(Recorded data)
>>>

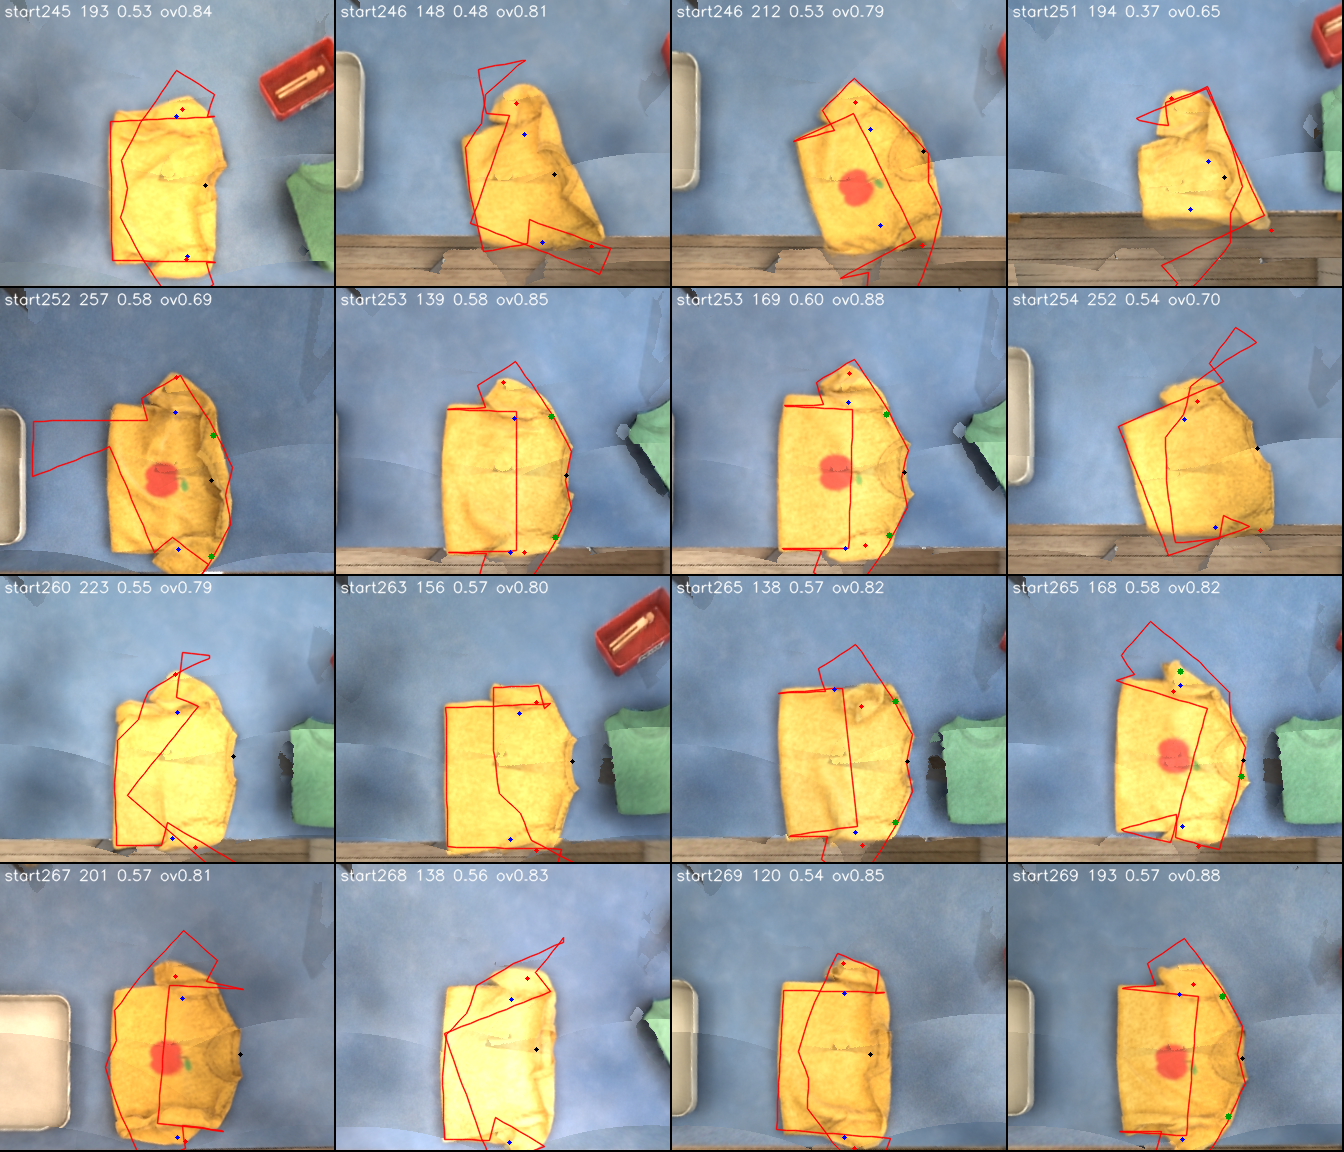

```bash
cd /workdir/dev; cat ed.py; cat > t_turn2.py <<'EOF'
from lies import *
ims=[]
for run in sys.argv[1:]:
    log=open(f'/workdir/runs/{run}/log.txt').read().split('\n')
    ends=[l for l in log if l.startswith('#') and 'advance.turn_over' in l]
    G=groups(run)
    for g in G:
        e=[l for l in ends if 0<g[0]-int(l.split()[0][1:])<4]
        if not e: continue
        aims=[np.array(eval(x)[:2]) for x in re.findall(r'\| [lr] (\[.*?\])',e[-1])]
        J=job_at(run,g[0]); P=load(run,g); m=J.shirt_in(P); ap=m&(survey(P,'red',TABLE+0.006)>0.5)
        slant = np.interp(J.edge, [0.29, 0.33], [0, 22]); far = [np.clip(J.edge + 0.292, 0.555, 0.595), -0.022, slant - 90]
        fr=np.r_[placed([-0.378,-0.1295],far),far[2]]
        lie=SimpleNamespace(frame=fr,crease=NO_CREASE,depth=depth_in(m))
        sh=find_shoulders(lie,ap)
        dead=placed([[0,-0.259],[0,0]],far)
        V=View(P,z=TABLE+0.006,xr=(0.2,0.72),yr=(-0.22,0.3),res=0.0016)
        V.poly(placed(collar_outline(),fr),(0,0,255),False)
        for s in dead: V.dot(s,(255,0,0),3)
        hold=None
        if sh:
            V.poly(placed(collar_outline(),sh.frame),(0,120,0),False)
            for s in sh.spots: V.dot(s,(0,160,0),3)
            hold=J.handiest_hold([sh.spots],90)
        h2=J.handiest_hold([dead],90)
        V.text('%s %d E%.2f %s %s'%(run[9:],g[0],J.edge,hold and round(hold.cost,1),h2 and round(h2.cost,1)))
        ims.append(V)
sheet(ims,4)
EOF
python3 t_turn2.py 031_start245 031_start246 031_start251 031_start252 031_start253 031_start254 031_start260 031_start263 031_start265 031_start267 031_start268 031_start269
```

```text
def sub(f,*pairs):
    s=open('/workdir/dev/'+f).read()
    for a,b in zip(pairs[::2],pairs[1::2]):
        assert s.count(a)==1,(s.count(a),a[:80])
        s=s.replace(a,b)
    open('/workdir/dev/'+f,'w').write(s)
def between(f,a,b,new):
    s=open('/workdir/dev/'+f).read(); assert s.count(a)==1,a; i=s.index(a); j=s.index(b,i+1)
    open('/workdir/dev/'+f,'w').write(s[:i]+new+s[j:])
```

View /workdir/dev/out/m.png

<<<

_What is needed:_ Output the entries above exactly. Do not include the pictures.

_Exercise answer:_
```bash
cd /workdir/dev; cat ed.py; cat > t_turn2.py <<'EOF'
from lies import *
ims=[]
for run in sys.argv[1:]:
    log=open(f'/workdir/runs/{run}/log.txt').read().split('\n')
    ends=[l for l in log if l.startswith('#') and 'advance.turn_over' in l]
    G=groups(run)
    for g in G:
        e=[l for l in ends if 0<g[0]-int(l.split()[0][1:])<4]
        if not e: continue
        aims=[np.array(eval(x)[:2]) for x in re.findall(r'\| [lr] (\[.*?\])',e[-1])]
        J=job_at(run,g[0]); P=load(run,g); m=J.shirt_in(P); ap=m&(survey(P,'red',TABLE+0.006)>0.5)
        slant = np.interp(J.edge, [0.29, 0.33], [0, 22]); far = [np.clip(J.edge + 0.292, 0.555, 0.595), -0.022, slant - 90]
        fr=np.r_[placed([-0.378,-0.1295],far),far[2]]
        lie=SimpleNamespace(frame=fr,crease=NO_CREASE,depth=depth_in(m))
        sh=find_shoulders(lie,ap)
        dead=placed([[0,-0.259],[0,0]],far)
        V=View(P,z=TABLE+0.006,xr=(0.2,0.72),yr=(-0.22,0.3),res=0.0016)
        V.poly(placed(collar_outline(),fr),(0,0,255),False)
        for s in dead: V.dot(s,(255,0,0),3)
        hold=None
        if sh:
            V.poly(placed(collar_outline(),sh.frame),(0,120,0),False)
            for s in sh.spots: V.dot(s,(0,160,0),3)
            hold=J.handiest_hold([sh.spots],90)
        h2=J.handiest_hold([dead],90)
        V.text('%s %d E%.2f %s %s'%(run[9:],g[0],J.edge,hold and round(hold.cost,1),h2 and round(h2.cost,1)))
        ims.append(V)
sheet(ims,4)
EOF
python3 t_turn2.py 031_start245 031_start246 031_start251 031_start252 031_start253 031_start254 031_start260 031_start263 031_start265 031_start267 031_start268 031_start269
```

```text
def sub(f,*pairs):
    s=open('/workdir/dev/'+f).read()
    for a,b in zip(pairs[::2],pairs[1::2]):
        assert s.count(a)==1,(s.count(a),a[:80])
        s=s.replace(a,b)
    open('/workdir/dev/'+f,'w').write(s)
def between(f,a,b,new):
    s=open('/workdir/dev/'+f).read(); assert s.count(a)==1,a; i=s.index(a); j=s.index(b,i+1)
    open('/workdir/dev/'+f,'w').write(s[:i]+new+s[j:])
```

View /workdir/dev/out/m.png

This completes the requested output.